O Hospital Alberto Rassi – HGG reuniu, nesta quinta-feira, 29 de agosto, os cerca de 200 pacientes do ambulatório que aguardavam consultas para uma campanha de conscientização contra os malefícios do cigarro. A pneumologista Heicilainy Gondim relatou aos pacientes as substâncias químicas encontradas no cigarro e as principais doenças que acometem os pacientes em decorrência do fumo. A ação fez parte do Dia Nacional de Combate ao Fumo.

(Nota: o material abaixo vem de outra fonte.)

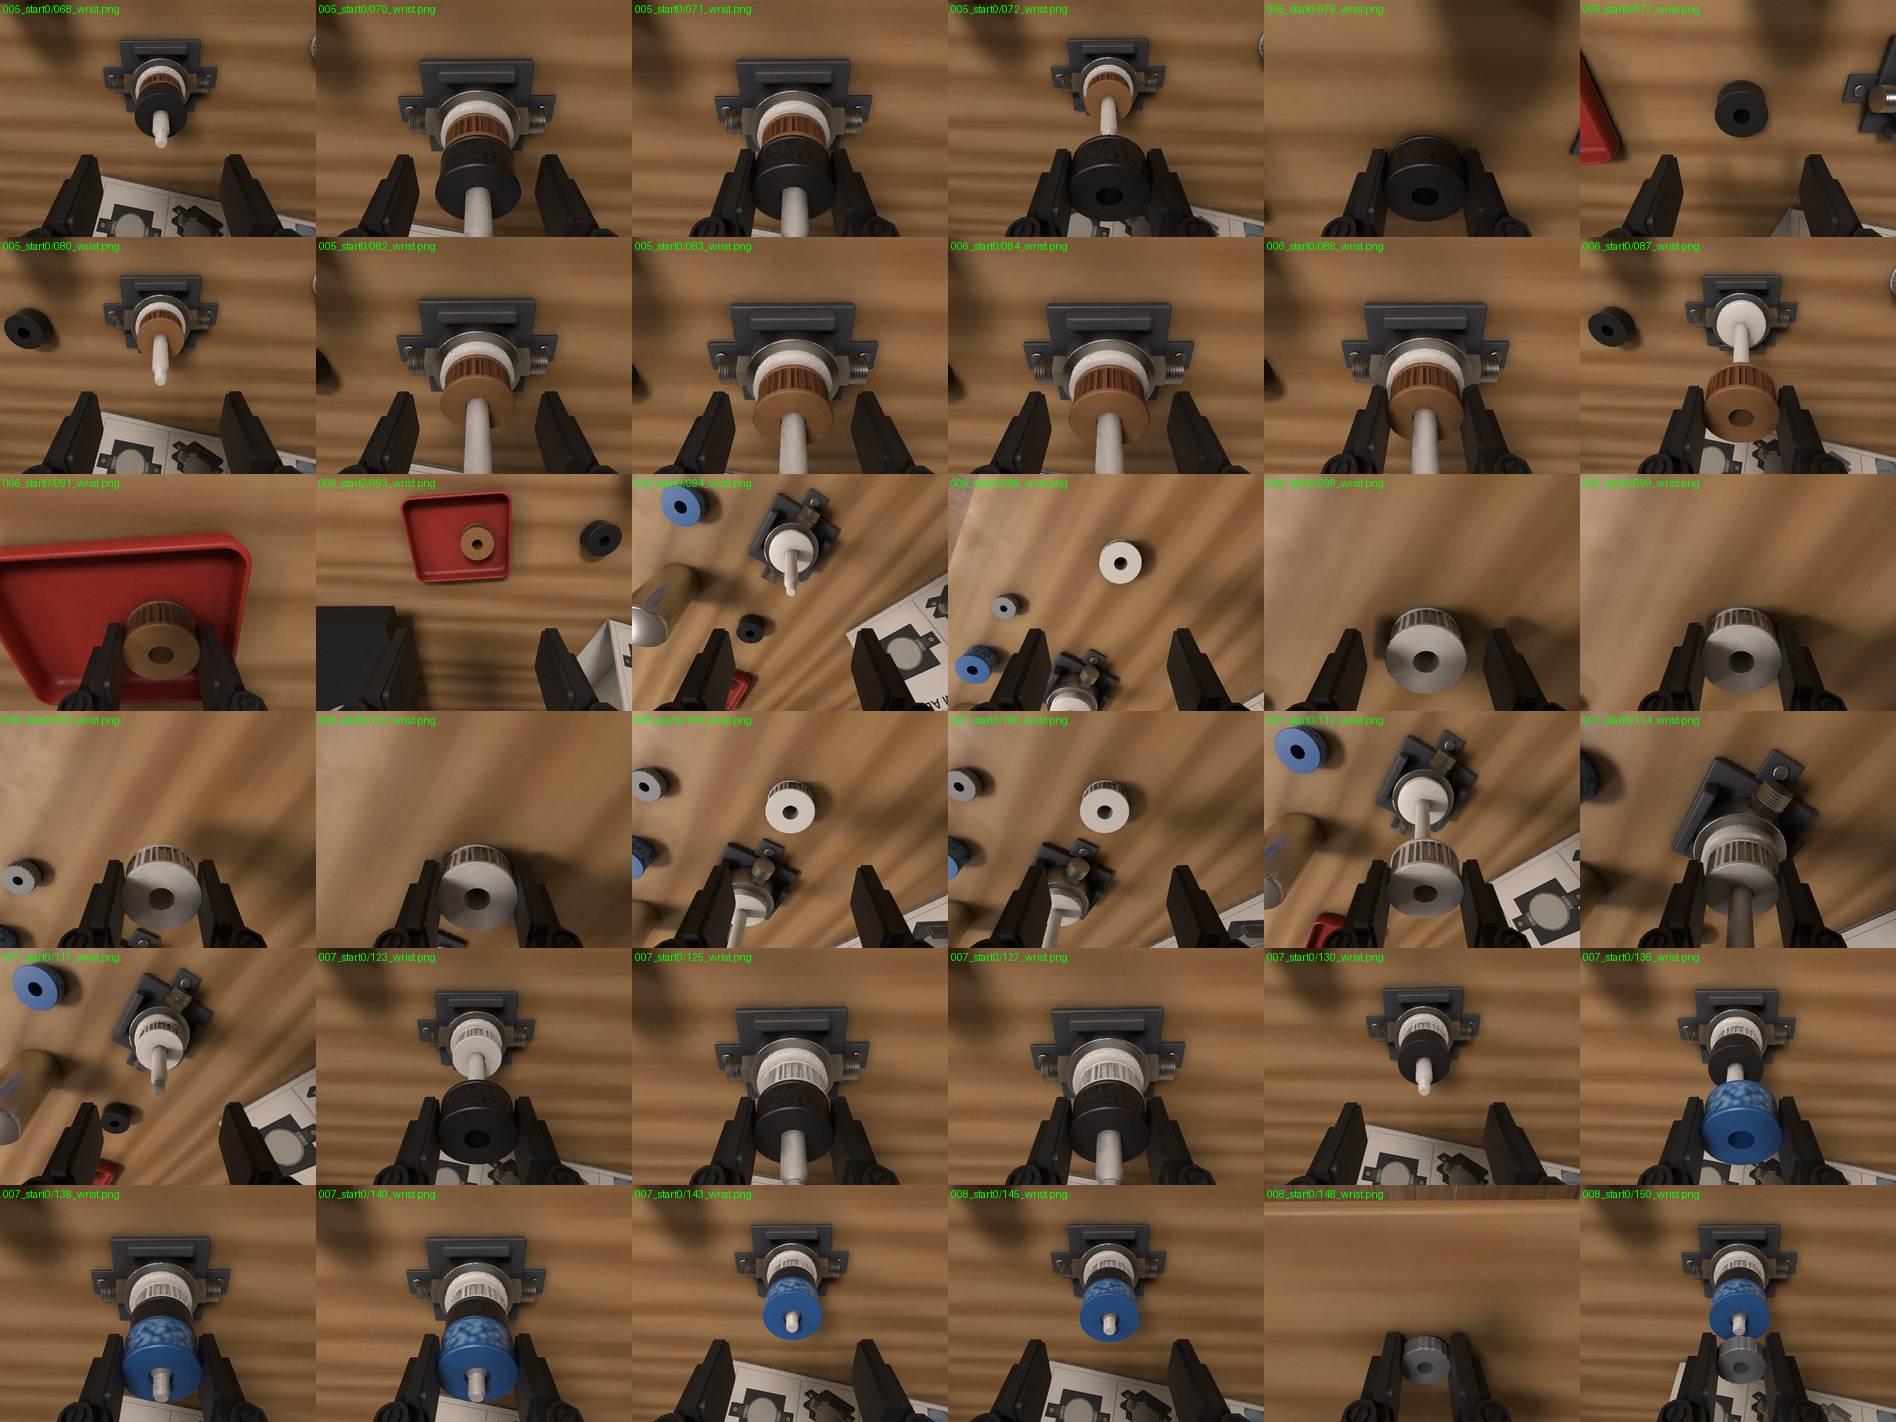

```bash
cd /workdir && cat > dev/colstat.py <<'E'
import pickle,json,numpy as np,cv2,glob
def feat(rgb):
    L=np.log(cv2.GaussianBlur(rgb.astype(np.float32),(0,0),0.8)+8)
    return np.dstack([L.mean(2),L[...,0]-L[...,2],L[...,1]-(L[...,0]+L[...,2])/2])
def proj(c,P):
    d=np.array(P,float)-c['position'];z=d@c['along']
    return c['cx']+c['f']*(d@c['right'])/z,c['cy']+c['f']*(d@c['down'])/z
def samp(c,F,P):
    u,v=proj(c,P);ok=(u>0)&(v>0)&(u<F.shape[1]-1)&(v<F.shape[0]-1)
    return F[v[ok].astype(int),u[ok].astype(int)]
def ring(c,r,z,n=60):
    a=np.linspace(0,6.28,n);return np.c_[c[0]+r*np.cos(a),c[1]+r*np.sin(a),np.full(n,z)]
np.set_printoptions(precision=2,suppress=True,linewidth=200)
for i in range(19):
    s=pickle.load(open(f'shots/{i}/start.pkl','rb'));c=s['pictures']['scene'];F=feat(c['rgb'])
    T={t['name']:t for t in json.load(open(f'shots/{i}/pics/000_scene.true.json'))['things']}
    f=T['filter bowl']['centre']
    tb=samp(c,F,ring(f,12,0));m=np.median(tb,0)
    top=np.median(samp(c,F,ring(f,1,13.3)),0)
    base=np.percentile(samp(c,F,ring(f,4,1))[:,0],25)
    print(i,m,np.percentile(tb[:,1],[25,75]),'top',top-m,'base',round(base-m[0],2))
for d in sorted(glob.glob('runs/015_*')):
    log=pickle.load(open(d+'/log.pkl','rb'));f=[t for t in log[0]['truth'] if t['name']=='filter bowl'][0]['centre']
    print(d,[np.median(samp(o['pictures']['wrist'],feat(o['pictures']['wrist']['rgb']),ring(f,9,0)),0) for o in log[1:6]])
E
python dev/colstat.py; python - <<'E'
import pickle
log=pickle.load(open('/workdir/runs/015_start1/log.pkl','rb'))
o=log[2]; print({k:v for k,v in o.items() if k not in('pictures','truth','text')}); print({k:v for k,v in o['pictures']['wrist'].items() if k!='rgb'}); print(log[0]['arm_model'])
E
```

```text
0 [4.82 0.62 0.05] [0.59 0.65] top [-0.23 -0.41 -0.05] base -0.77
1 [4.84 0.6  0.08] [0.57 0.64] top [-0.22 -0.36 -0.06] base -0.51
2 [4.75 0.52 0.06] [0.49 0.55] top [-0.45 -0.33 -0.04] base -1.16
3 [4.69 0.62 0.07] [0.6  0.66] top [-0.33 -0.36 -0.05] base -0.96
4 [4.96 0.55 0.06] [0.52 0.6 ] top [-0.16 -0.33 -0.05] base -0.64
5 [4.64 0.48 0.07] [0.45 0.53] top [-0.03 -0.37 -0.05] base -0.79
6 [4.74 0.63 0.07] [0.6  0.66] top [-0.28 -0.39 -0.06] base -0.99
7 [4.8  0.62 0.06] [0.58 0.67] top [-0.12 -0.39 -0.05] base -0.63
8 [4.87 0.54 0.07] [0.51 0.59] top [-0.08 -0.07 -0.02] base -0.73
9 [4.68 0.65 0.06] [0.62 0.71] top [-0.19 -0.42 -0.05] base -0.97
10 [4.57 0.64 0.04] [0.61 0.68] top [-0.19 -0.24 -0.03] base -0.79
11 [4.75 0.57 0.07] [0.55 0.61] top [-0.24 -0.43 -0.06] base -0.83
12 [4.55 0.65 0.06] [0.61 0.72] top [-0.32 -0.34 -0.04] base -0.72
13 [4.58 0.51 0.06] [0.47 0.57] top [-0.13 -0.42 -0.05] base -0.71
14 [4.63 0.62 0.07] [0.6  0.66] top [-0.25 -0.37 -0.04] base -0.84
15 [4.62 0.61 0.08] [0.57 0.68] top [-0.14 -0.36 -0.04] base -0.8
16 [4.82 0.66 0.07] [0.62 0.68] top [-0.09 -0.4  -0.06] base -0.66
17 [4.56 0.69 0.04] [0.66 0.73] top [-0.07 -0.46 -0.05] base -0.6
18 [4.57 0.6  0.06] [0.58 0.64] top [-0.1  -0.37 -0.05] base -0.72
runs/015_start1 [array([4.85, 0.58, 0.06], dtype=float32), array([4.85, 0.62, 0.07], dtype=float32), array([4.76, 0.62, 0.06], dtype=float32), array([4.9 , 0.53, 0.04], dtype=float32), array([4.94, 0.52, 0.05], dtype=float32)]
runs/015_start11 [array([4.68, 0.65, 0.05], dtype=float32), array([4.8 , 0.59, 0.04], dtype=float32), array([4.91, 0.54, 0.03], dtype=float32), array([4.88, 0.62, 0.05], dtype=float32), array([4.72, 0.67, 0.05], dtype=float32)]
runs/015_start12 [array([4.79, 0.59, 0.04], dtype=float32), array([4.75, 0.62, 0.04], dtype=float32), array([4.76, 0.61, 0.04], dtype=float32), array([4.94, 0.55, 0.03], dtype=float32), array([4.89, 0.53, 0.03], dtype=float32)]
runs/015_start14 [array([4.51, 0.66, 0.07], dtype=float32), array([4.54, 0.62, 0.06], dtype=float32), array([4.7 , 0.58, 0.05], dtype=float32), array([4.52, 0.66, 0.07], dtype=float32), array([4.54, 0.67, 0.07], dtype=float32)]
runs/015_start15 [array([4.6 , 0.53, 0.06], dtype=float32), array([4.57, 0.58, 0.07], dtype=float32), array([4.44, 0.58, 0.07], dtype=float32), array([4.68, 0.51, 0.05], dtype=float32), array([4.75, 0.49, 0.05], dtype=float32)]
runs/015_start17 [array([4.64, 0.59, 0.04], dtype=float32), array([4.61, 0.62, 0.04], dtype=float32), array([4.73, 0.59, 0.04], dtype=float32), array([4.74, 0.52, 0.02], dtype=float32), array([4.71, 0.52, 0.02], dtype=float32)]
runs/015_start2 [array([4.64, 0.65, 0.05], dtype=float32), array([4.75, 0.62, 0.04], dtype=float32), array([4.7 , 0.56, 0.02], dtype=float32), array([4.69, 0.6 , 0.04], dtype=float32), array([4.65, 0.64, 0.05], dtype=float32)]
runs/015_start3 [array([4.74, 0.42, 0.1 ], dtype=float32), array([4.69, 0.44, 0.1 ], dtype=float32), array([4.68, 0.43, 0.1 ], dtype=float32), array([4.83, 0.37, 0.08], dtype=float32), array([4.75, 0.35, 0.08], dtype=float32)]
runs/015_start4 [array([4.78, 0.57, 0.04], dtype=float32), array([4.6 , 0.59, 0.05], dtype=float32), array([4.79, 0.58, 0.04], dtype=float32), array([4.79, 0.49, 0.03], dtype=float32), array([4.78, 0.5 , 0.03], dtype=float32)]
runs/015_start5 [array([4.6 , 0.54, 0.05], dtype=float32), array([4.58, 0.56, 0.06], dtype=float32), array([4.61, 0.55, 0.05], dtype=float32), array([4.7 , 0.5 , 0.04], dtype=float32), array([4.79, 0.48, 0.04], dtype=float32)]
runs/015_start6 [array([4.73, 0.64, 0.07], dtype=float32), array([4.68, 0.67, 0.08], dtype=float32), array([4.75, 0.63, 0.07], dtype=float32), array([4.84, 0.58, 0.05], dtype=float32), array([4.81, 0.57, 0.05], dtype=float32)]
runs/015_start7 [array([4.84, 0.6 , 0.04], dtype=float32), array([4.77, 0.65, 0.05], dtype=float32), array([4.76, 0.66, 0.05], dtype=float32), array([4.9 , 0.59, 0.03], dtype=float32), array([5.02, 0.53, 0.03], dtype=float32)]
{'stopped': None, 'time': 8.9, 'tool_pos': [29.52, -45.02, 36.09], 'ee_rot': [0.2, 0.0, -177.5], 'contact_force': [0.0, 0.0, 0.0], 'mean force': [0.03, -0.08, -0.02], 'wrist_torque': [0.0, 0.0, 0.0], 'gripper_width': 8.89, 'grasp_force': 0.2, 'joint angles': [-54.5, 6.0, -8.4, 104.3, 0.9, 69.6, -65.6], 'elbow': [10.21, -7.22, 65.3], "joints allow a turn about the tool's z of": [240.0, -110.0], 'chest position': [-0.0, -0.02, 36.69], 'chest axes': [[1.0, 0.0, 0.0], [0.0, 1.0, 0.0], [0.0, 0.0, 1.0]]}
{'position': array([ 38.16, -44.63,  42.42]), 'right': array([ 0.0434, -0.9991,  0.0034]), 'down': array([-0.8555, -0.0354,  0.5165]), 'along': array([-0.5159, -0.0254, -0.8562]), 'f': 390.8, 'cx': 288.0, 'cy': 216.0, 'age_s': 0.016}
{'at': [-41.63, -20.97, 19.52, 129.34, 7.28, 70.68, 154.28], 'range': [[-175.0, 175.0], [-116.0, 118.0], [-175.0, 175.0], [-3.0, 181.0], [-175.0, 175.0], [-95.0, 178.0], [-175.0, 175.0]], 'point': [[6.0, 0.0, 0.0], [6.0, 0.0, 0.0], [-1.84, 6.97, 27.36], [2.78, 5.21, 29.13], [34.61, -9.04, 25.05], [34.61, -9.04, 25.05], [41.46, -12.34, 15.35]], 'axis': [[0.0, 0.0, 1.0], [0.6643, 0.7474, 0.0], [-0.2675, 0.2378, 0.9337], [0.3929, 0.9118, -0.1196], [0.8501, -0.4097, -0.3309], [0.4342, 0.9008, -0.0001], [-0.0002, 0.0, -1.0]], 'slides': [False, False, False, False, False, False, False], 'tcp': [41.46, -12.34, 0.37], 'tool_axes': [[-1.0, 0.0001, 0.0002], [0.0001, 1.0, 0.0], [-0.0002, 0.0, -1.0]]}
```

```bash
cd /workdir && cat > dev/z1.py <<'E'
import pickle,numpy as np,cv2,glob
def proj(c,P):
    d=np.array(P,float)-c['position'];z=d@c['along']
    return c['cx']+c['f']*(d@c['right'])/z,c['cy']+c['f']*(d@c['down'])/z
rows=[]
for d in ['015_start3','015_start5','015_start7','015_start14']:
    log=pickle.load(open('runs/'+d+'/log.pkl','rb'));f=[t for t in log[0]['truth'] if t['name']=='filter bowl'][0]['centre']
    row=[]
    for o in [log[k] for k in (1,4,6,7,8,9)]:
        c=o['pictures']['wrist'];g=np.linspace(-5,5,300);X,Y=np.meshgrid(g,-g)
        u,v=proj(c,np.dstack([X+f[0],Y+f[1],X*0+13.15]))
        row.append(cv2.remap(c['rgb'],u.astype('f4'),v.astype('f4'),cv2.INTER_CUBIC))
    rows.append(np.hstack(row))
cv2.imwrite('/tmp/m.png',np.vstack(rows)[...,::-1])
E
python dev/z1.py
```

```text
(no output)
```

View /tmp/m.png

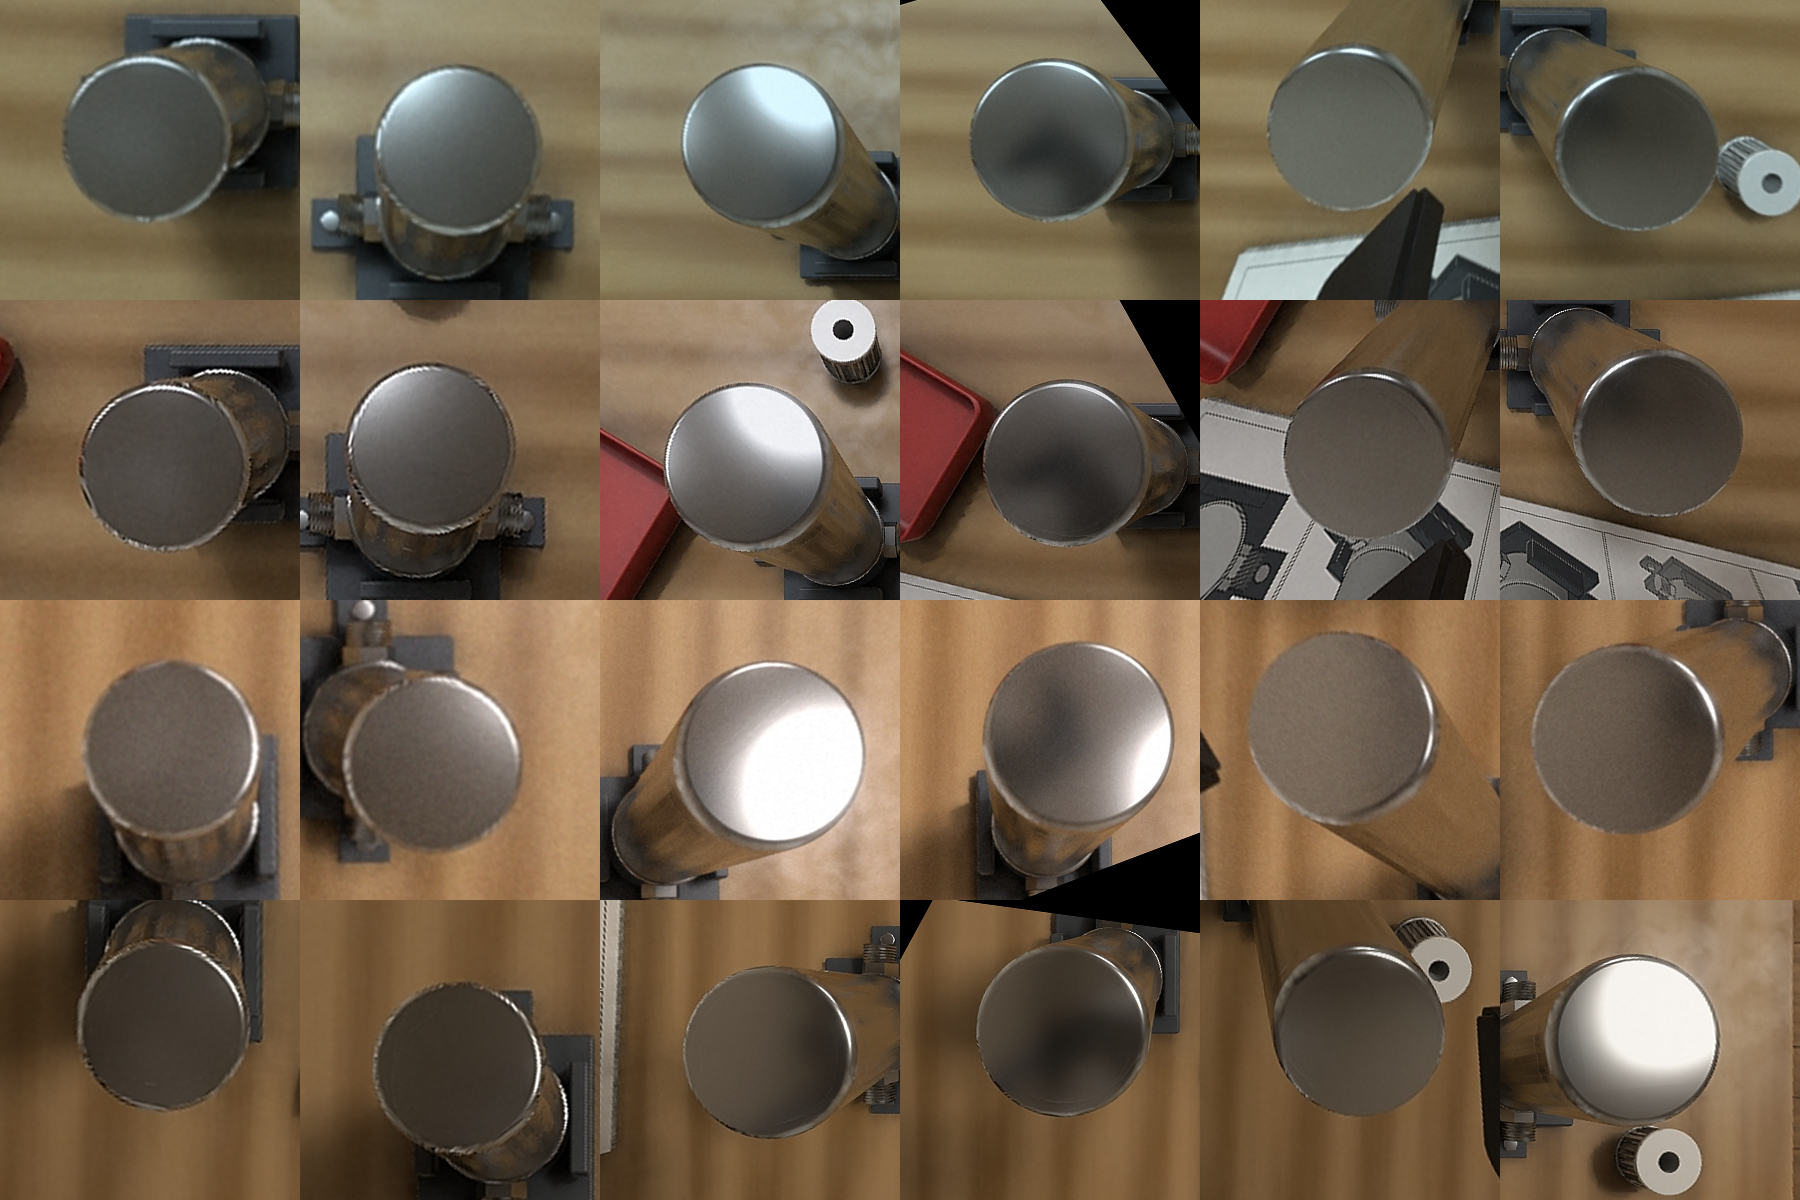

“Um cigarro contém 4,7 mil tipos de veneno, 43 deles são cancerígenos”, enumerou a médica. “Se os produtos com filtro têm alto risco de levar o fumante a um infarto, os sem filtro dão câncer na boca e na garganta. Então não há escapatória”, continuou. Neles podem ser encontradas substâncias como a acetona (removedor de esmaltes), a amônia (desinfetante de pias e privadas), a terebentina (solvente de tintas), a naftalina (veneno para baratas), o formol (conservante de cadáver) e o fósforo (usado em veneno para ratos).

O tabagismo pode causar enfisema, danos aos dentes, envelhecimento precoce, derrames cerebrais, úlceras no estômago, trombose nas pernas e infarto, além de levar à morte. A ação contou também com a conscientização por meio de dramatização. A caipira Dona Benta, interpretada pela atriz Neli Santos, contou, em linguagem simples, os perigos do cigarro aos pacientes.

A escolha da personagem não foi ocasional. “Em um levantamento realizado há dois anos no HGG, vimos que o maior número de fumantes era da manutenção, da limpeza e da lavanderia, além das equipes do CTI e da diálise”, conta Heicilainy. A incidência é maior nestes setores por conta da classe social e do estresse causado pelo trabalho. A ação, que contou com o apoio dos residentes de pneumologia e dos estudantes de biomedicina e fonoaudiologia da Pontifícia Universidade Católica de Goiás (PUC-GO), também foi feita com os colaboradores do hospital.

Os próprios pacientes se revezaram no microfone para contar suas histórias de superação. O ex-comerciante José Sabino Pedroso, mais conhecido como Juca, de 79 anos, conta que parou há 50, por conta de uma úlcera no duodeno. “Não existe remédio pra parar. Meu remédio foi vergonha na cara”, diz Juca. “E tenho uma filha que fuma e que já teve AVC, mas não larga o cigarro”, confessa.

O auxiliar de serviços gerais Ismar Pereira observava atentamente a movimentação e apoiava. Ele tinha dificuldades para falar e respirar por conta do cigarro, mas fez questão de mostrar que, por causa do vício, teve que fazer uma traqueostomia, que o deixou com um orifício aberto no pescoço. O ex-encarregado de obras, Divino Horácio de Almeida, de 72 anos, parou há 33 e agora procura conscientizar todos que vê fumando. “Perdi meu cunhado, por conta de um câncer de pulmão. Sofri muito”, conta.